You can say, "Ah, that's ridiculous. You don't have to do all that stuff." On the other hand, you can take it and you can say, "Well, the whole system is broken. Everything is completely falling apart," and that's also probably true. But neither of those approaches necessarily help you. Neither of those approaches necessarily move you closer to your goals.

And I believe that whenever possible, if there's something that we ourselves can do individually, we should start with that. After all, it's very unlikely that you can change another person. It's probably unlikely that you can change yourself. But if you have a chance, you're more able to change yourself than you are to change another person.

And so a prudent, intelligent man would always begin with saying, "What can I do differently? How can I change myself? Is there something that I myself am able to do without asking permission, without asking for another person to do it for me, without requiring my neighbor to do something?

Is there something that I myself can do, and have I done all that I know to do?" I think for many of us, the answer to these questions is, "No, I haven't done all that I know to do." And so we should begin there. We should begin by doing what we're able to do so that we can then go on and fight for whatever collective solutions are appropriate after having built the confidence that we've done something.

Because if you sit around and you wait for a collective solution, there's a good chance you're going to miss your life. But if you work on your own situation as diligently as you yourself are capable of, then there's a good chance you won't need the collective solution, but rather it'll be one of those things that when you're able to influence it, you will so do.

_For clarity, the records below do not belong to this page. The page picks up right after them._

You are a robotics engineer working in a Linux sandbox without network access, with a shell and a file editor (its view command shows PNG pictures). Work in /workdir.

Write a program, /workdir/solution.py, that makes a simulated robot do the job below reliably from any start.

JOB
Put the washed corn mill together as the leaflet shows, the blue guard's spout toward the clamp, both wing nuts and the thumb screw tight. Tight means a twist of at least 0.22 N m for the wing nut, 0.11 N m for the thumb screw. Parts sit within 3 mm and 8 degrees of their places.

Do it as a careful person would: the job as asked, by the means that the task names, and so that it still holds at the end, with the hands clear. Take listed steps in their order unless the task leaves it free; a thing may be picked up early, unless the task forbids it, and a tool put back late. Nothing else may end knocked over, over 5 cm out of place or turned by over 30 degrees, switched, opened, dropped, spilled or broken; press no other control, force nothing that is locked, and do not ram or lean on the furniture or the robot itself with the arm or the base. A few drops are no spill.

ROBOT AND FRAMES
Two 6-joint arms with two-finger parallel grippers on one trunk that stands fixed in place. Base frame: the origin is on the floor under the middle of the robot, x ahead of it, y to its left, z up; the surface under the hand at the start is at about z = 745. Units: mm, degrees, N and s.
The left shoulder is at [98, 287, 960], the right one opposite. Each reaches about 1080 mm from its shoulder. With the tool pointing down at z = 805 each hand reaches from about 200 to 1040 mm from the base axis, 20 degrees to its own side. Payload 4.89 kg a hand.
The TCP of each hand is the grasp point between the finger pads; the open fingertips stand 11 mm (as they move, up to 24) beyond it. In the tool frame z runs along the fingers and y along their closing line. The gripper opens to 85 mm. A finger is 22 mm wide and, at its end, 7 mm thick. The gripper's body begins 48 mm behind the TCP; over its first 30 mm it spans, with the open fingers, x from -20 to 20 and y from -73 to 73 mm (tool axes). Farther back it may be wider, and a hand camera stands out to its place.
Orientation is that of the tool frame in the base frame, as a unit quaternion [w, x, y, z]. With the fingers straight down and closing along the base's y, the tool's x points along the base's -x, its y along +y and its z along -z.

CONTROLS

And so here's what I want to focus on. How do these numbers shake out? Because we can take a simple news article like this, and we can understand what to do if we simply read it. So for example, clicking on the link, and of course I know you can't click on it in real time, but I will include the link in the show notes so you can go and take a look at it.

But we can follow this simple news article on cabsnews.com, and we can follow it to the expenses, and we can follow it to the income section. So the expenses opens up Investopedia. And let's start though with income, because before we talk about the expenses, it's good to take a look at income.

And in income, we go to a paper from Georgetown University that's called The College Payoff, Education, Occupations, Lifetime Earnings. And if we just look at the first initial graph in this, we can see in the executive summary, we can see that the median lifetime earnings vary fairly directionally obviously by educational attainment.

We can see that somebody who has less than a high school education, less than a high school credential, earns over his or her lifetime about $973,000. Earning a high school diploma allows you to earn about $1,304,000 over your lifetime. Getting some college but no degree raises that from $1.3 to about $1.55 million.

Then getting an associate's degree raises it by about $1.7 million. Having a bachelor's degree indicates that your lifetime earnings will probably be somewhere around $2,268,000, again quoting the median, which is basically almost double somebody with a high school degree and more than double somebody with less than high school.

So that bachelor's degree, $2,268,000. We can see that a master's degree raises your lifetime earnings from $2.2 million to $2.6 million, whereas there's a bigger jump getting a doctoral degree, which raises your earnings from $2.6 million to $3.2 million. And then finally we have a professional degree. Normally professional degrees are heavily dominated by lawyers and physicians, and that raises your lifetime earnings, your median lifetime earnings to $3,648,000.

And so I think the first thing that to me is fairly obvious is that we should focus on and encourage education in ourselves, in our loved ones, et cetera. I'm not going to go down this rabbit trail deeply, but I do want to point out that the data with regard to education continues and every analytical survey that I have seen continues to show this general trend.

And so whenever possible, when someone has the ability, the intellectual ability, to complete formal education, to get higher levels of formal education, we should understand that that means that there's a very high chance that that person is going to make more money. And so don't take the average, you know, the mean of income earners out there and say, "Well, everyone spends this amount of money," and think that the American dream is dead, because it is quite wide open to you, but you have to do it.

And so when you think about these numbers, do everything you can to raise your income, because what you'll see is simply that the American dream is not dead for those who make a lot of money. And income, while not having a direct correlation to making more money, excuse me, a direct causal relationship necessarily, it does have a high correlation to the likelihood of your making money.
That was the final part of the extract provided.